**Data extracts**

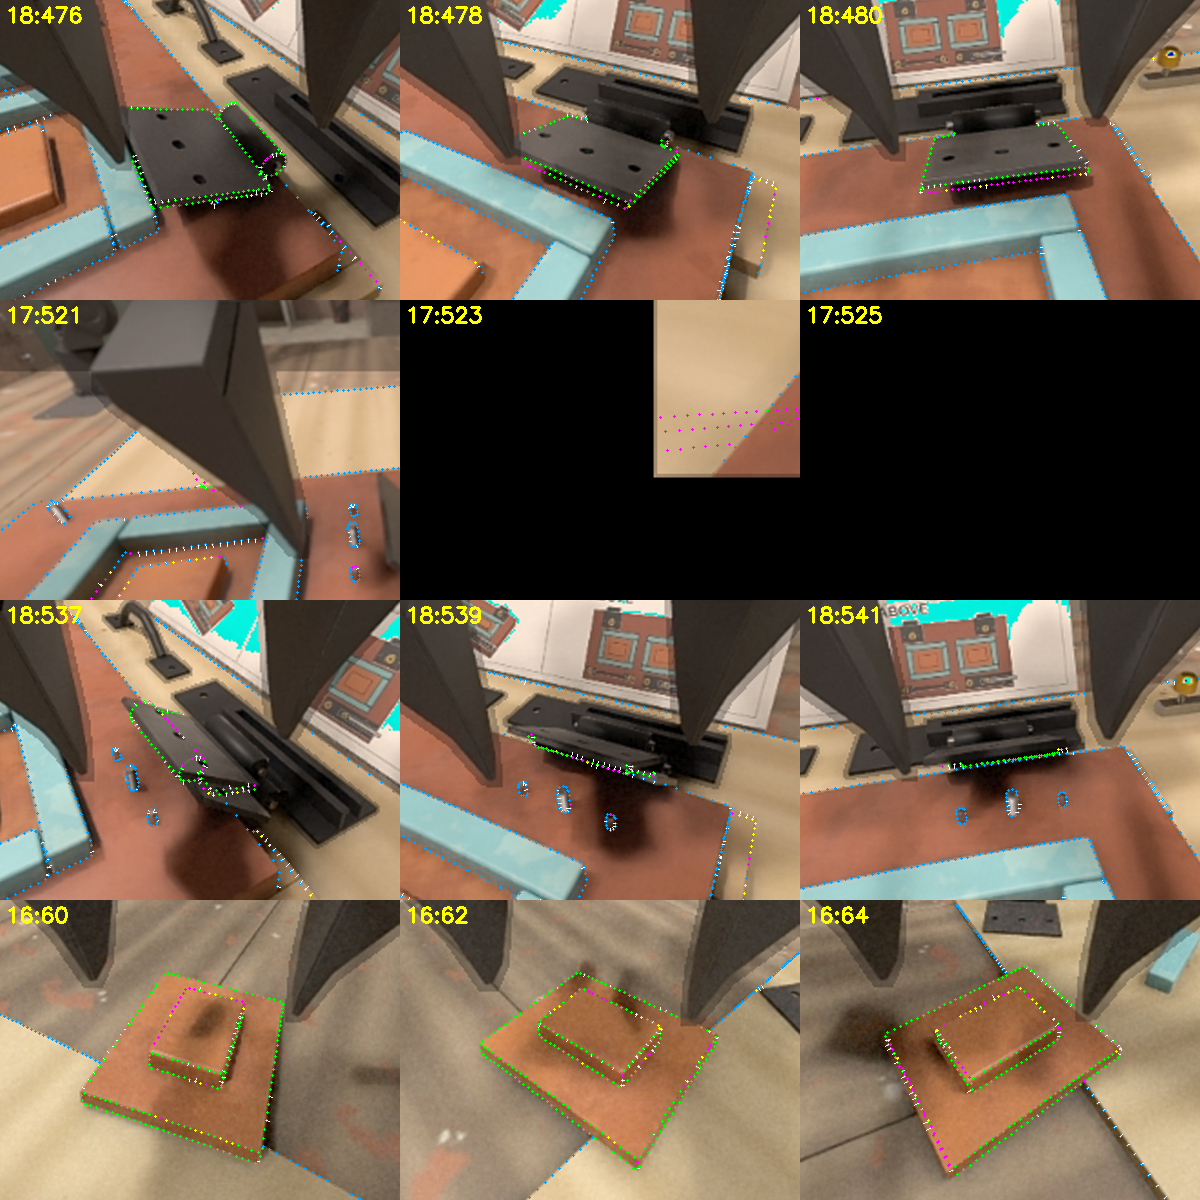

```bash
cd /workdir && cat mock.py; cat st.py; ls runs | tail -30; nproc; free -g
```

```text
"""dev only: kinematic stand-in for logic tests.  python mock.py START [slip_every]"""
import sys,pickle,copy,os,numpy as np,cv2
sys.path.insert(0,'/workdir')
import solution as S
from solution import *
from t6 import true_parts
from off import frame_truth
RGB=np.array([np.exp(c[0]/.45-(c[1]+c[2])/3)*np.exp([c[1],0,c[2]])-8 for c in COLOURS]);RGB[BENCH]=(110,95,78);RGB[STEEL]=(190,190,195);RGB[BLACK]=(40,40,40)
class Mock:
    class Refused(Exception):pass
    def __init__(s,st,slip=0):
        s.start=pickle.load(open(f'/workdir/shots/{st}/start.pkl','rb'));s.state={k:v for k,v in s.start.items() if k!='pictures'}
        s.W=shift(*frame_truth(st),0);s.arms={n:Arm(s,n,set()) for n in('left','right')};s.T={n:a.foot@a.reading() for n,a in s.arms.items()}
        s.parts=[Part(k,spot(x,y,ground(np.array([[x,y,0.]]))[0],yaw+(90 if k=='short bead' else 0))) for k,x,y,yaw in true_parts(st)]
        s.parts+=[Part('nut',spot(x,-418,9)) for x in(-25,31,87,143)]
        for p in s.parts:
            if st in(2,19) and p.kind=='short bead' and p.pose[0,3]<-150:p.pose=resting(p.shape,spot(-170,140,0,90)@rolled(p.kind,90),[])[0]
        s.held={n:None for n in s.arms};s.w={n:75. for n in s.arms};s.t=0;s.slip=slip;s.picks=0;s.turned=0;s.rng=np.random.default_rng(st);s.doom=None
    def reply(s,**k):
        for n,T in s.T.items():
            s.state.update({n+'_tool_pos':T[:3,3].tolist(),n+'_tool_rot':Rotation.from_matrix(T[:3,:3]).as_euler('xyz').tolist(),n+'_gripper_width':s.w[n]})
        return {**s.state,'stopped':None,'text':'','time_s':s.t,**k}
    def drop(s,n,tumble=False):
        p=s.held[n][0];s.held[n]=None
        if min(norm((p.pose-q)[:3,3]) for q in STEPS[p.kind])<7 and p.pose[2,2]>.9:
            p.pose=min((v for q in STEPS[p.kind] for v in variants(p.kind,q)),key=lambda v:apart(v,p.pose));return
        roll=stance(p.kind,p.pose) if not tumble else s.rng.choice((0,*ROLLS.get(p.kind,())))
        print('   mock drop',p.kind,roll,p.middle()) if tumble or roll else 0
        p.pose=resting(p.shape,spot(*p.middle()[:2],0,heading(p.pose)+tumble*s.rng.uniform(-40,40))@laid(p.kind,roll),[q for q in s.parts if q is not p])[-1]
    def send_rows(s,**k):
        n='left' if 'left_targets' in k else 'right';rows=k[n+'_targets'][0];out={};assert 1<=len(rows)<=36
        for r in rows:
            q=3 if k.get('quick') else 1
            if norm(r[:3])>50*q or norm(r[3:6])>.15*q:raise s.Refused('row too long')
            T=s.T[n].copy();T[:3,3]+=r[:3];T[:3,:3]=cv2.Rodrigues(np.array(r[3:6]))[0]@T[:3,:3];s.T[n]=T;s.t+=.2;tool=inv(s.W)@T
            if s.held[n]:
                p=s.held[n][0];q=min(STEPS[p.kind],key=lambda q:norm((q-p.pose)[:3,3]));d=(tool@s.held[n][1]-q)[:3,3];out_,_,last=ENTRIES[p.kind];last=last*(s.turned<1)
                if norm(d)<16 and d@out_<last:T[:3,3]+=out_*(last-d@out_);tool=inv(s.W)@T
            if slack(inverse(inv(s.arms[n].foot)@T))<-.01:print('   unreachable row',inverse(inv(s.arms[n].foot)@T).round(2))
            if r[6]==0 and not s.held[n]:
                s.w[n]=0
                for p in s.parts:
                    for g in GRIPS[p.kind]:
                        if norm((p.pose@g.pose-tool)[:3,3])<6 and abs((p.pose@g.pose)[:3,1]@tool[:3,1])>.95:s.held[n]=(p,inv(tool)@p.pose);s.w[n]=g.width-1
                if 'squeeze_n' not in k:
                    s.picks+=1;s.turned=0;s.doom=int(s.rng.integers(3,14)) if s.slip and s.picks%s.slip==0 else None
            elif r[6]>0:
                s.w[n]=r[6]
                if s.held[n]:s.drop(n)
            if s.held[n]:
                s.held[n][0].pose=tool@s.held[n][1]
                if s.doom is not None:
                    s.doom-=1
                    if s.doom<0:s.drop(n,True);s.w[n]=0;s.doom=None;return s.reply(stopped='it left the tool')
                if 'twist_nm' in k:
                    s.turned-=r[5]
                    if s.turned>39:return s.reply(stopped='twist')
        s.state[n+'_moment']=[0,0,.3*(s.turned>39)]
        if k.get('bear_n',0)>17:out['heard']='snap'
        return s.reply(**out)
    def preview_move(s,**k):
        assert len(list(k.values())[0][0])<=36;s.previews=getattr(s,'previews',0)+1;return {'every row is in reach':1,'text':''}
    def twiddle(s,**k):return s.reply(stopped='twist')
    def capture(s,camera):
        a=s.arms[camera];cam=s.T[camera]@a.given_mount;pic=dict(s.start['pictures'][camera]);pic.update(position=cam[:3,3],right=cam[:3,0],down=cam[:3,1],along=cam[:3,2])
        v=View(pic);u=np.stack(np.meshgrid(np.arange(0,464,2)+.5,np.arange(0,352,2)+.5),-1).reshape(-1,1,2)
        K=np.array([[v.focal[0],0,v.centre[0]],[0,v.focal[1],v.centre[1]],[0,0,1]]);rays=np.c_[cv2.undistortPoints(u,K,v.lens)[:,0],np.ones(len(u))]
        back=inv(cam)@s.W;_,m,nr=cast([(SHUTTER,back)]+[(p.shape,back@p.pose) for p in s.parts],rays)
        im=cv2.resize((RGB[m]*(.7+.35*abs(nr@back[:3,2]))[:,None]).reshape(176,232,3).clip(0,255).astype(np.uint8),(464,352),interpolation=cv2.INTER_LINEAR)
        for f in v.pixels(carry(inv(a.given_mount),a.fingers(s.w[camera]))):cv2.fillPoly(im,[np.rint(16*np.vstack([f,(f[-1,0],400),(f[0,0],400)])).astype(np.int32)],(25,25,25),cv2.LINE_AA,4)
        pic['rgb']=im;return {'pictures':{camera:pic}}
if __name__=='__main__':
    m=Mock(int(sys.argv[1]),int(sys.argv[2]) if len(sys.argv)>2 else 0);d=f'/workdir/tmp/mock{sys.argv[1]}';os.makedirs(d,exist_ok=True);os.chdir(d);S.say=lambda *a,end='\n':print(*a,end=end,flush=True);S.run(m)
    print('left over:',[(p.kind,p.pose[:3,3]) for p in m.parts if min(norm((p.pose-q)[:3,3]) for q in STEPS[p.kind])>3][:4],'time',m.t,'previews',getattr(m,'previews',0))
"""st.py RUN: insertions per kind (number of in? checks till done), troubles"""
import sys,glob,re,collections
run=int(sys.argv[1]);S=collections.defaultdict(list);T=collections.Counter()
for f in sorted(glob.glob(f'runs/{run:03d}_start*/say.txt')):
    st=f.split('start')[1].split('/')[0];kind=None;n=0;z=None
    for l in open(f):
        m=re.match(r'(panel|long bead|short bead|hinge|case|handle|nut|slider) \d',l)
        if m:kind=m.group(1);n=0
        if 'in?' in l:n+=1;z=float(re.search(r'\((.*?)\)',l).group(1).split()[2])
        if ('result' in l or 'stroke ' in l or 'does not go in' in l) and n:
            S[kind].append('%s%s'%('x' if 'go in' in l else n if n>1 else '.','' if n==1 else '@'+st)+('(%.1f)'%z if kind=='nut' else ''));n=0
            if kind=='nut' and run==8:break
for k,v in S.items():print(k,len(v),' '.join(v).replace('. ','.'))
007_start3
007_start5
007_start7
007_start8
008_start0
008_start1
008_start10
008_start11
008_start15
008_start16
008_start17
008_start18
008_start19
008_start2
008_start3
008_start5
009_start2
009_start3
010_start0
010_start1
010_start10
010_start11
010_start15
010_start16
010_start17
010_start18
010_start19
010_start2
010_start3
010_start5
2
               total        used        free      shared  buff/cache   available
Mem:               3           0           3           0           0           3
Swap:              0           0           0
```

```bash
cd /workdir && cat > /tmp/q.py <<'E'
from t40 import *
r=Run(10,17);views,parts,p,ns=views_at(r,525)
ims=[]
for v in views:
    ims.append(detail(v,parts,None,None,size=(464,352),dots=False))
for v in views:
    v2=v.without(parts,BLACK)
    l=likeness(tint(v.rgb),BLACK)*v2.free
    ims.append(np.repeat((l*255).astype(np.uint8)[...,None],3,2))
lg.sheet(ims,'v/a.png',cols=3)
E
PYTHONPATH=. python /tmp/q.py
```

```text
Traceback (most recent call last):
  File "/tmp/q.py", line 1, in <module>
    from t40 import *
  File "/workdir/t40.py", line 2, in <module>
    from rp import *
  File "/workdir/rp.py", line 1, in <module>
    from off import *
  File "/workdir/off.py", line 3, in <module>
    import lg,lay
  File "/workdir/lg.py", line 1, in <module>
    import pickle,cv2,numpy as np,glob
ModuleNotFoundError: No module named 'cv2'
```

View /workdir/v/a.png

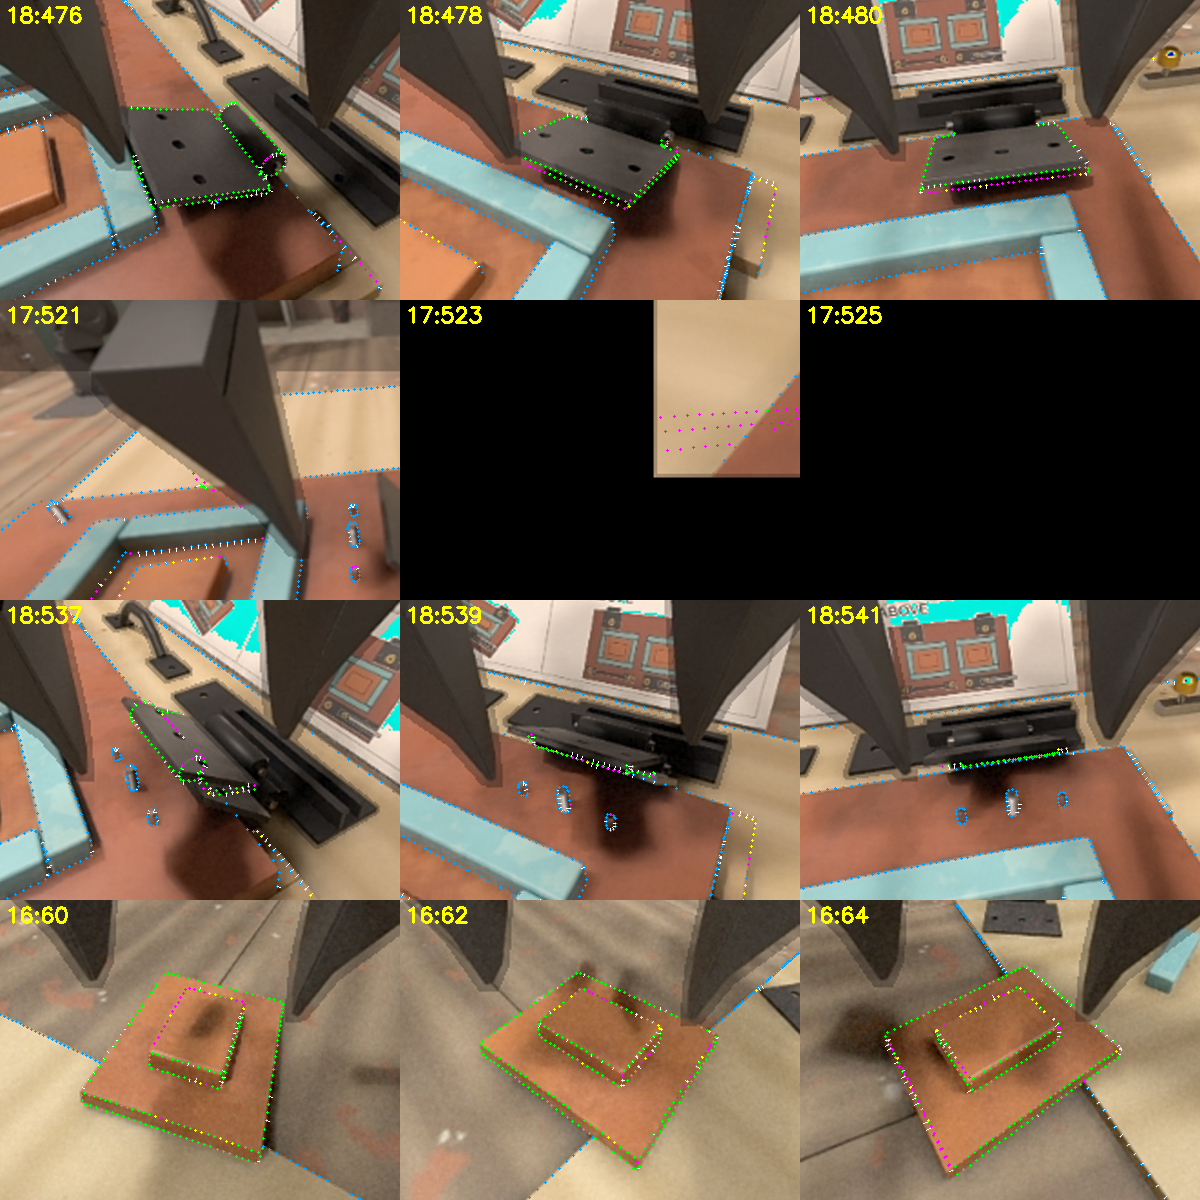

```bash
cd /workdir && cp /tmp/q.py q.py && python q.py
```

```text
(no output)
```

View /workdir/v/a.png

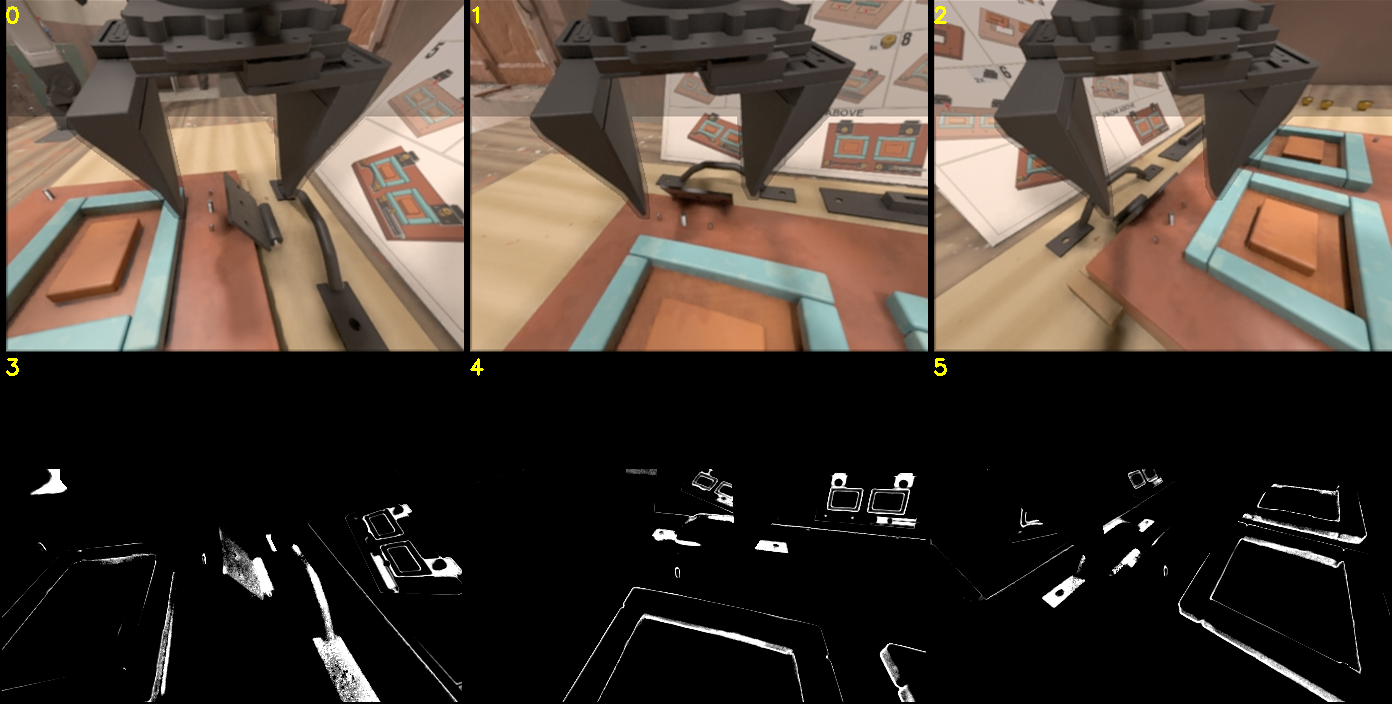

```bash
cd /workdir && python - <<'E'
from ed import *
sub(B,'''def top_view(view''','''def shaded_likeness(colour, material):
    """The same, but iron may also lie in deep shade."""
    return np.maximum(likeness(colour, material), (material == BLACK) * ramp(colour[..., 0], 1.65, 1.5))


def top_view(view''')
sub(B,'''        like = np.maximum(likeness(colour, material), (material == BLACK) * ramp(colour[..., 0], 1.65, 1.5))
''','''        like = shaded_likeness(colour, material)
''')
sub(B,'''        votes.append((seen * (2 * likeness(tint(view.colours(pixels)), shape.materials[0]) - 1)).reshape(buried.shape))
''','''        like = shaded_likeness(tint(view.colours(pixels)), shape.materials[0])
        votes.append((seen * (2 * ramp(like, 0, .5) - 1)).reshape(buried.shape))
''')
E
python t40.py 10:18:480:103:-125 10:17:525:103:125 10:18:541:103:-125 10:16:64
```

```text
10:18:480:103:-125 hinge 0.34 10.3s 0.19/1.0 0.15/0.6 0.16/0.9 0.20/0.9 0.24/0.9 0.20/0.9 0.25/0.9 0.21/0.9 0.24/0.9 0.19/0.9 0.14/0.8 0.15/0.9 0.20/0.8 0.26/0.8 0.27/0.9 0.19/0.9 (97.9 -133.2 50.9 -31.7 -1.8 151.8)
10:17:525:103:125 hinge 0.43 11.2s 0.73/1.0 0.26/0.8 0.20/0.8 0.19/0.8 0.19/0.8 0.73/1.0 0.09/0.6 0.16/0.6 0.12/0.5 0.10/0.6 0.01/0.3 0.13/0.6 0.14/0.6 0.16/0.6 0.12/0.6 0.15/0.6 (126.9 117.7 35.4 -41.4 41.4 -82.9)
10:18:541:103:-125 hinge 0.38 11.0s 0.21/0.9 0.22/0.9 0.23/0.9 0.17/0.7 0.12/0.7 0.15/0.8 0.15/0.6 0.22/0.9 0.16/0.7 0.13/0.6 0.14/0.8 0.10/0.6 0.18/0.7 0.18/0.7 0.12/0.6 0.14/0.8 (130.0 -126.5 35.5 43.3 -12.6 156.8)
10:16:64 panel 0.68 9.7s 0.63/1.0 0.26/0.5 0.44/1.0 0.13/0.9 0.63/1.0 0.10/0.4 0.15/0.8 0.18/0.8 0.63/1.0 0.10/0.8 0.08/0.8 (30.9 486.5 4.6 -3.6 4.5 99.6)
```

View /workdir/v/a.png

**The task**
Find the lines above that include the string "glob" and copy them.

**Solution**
import sys,glob,re,collections
for f in sorted(glob.glob(f'runs/{run:03d}_start*/say.txt')):
    import pickle,cv2,numpy as np,glob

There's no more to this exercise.